The President and Immigration Law

The President and Immigration Law PDF Author: Adam B. Cox
Publisher: Oxford University Press
ISBN: 0190694386
Category : Law
Languages : en
Pages : 361

Book Description
Who controls American immigration policy? The biggest immigration controversies of the last decade have all involved policies produced by the President policies such as President Obama's decision to protect Dreamers from deportation and President Trump's proclamation banning immigrants from several majority-Muslim nations. While critics of these policies have been separated by a vast ideological chasm, their broadsides have embodied the same widely shared belief: that Congress, not the President, ought to dictate who may come to the United States and who will be forced to leave. This belief is a myth. In The President and Immigration Law, Adam B. Cox and Cristina M. Rodríguez chronicle the untold story of how, over the course of two centuries, the President became our immigration policymaker-in-chief. Diving deep into the history of American immigration policy from founding-era disputes over deporting sympathizers with France to contemporary debates about asylum-seekers at the Southern border they show how migration crises, real or imagined, have empowered presidents. Far more importantly, they also uncover how the Executive's ordinary power to decide when to enforce the law, and against whom, has become an extraordinarily powerful vehicle for making immigration policy. This pathbreaking account helps us understand how the United States ?has come to run an enormous shadow immigration system-one in which nearly half of all noncitizens in the country are living in violation of the law. It also provides a blueprint for reform, one that accepts rather than laments the role the President plays in shaping the national community, while also outlining strategies to curb the abuse of law enforcement authority in immigration and beyond.

The Rule of Law in America

The Rule of Law in America PDF Author: Ronald A. Cass
Publisher: JHU Press
ISBN: 9780801874413
Category : Law
Languages : en
Pages : 234

Book Description
Drawing upon extensive experience in law, government service, teaching, and research, Ronald Cass offers a contribution to the ongoing public discussion on law and society.

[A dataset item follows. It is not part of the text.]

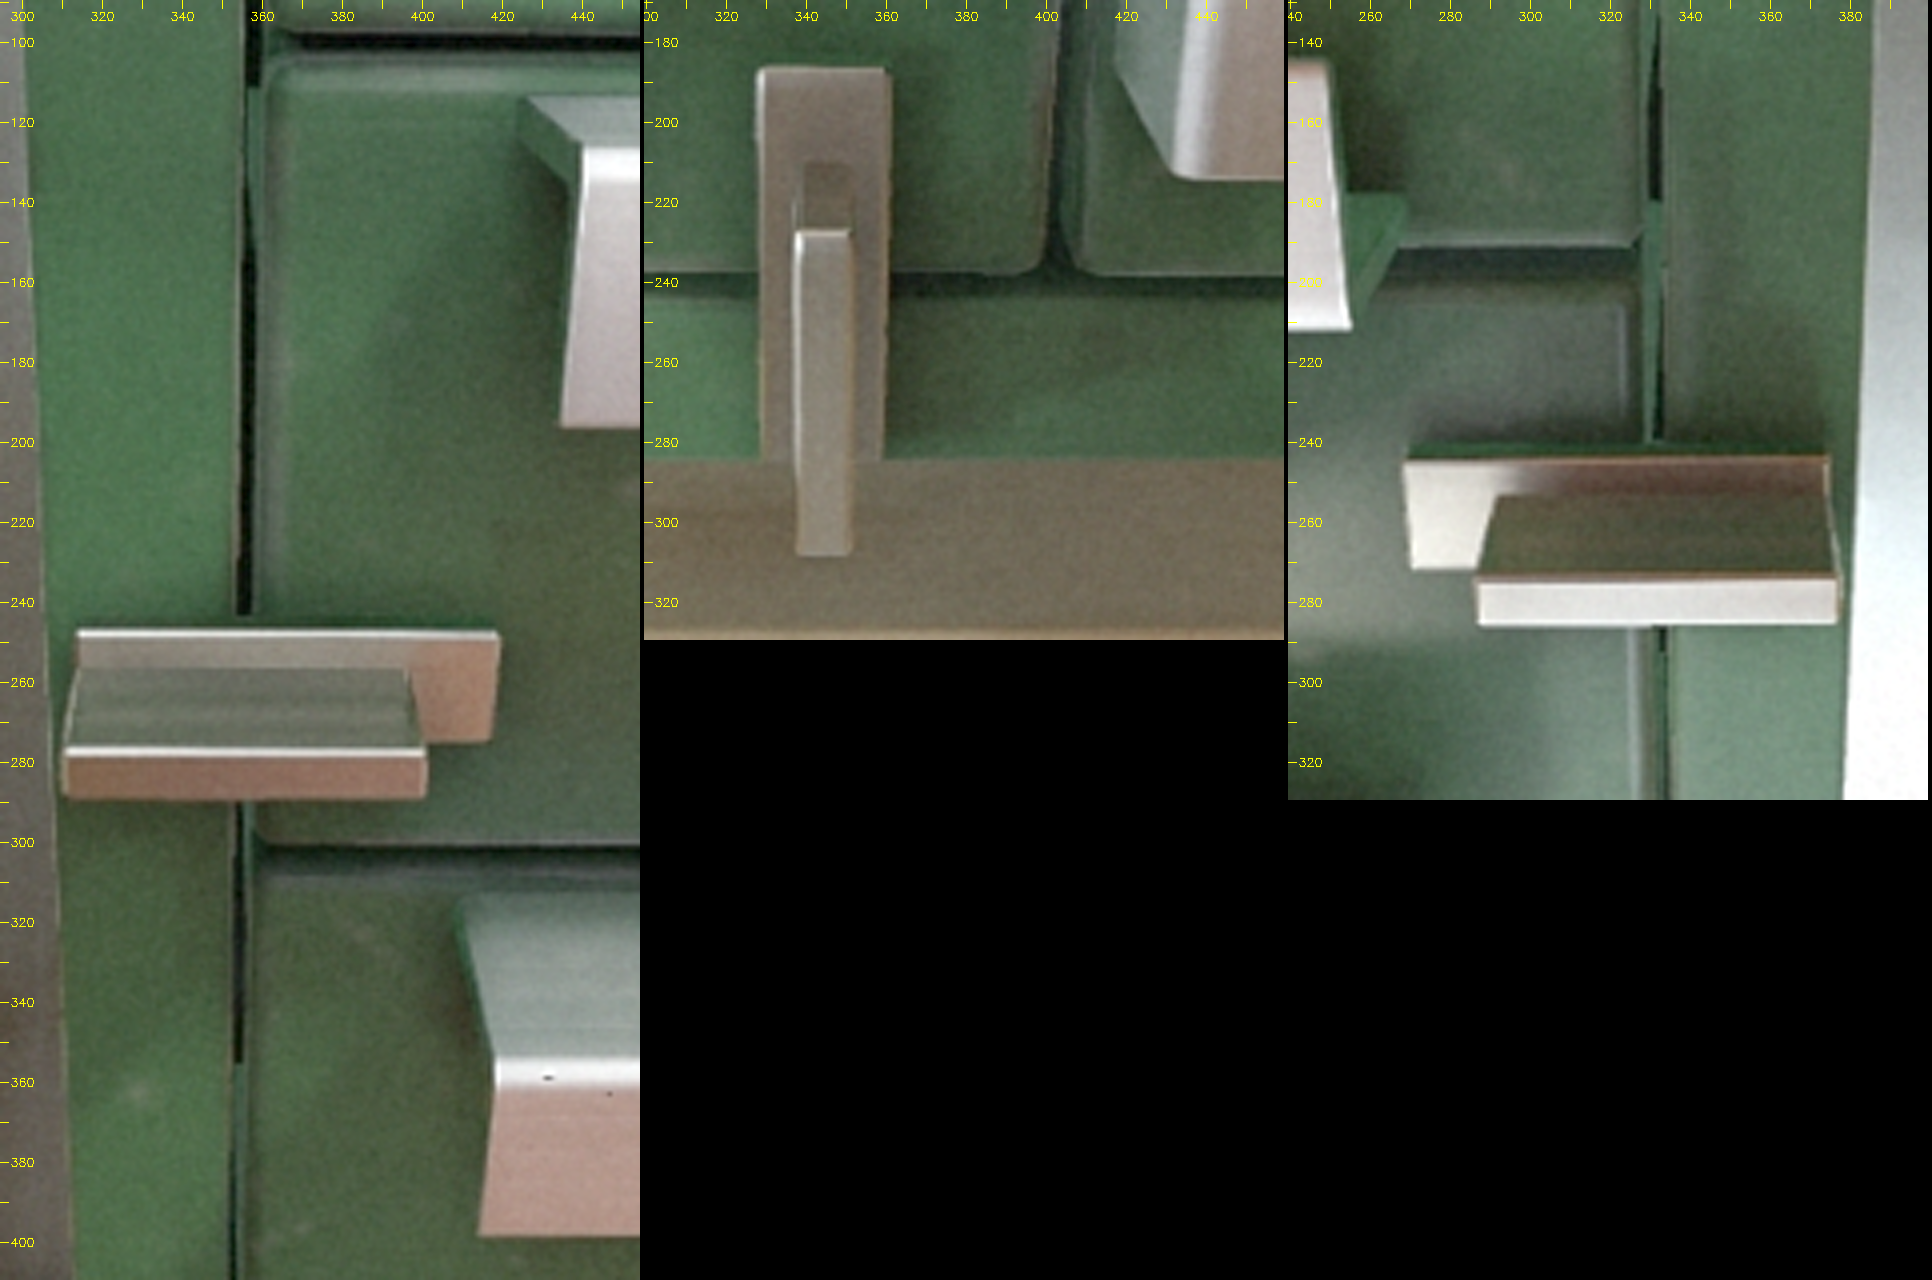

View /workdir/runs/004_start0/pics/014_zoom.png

After opening his discussion with chapters on the rule of law in American society, Cass turns to the hard case of its application to the president of the United States. Through this prism Cass examines the behavior of judges who may not always act according to a "perfect model." This book provides a corrective to criticism of the American legal system raised all too frequently by some members of the academy. Rather than concentrating on relatively minor inconsistencies in the law and slight departures from the ideal of perfectly constrained decision making, Cass argues that the energies of his fellow scholars could be better spent on more serious defects in the legal system. With a special section on the 2000 presidential election, including the Florida recount and Supreme Court decision, The rule of law in America offers a look at a subject of interest to legal scholars and general readers alike.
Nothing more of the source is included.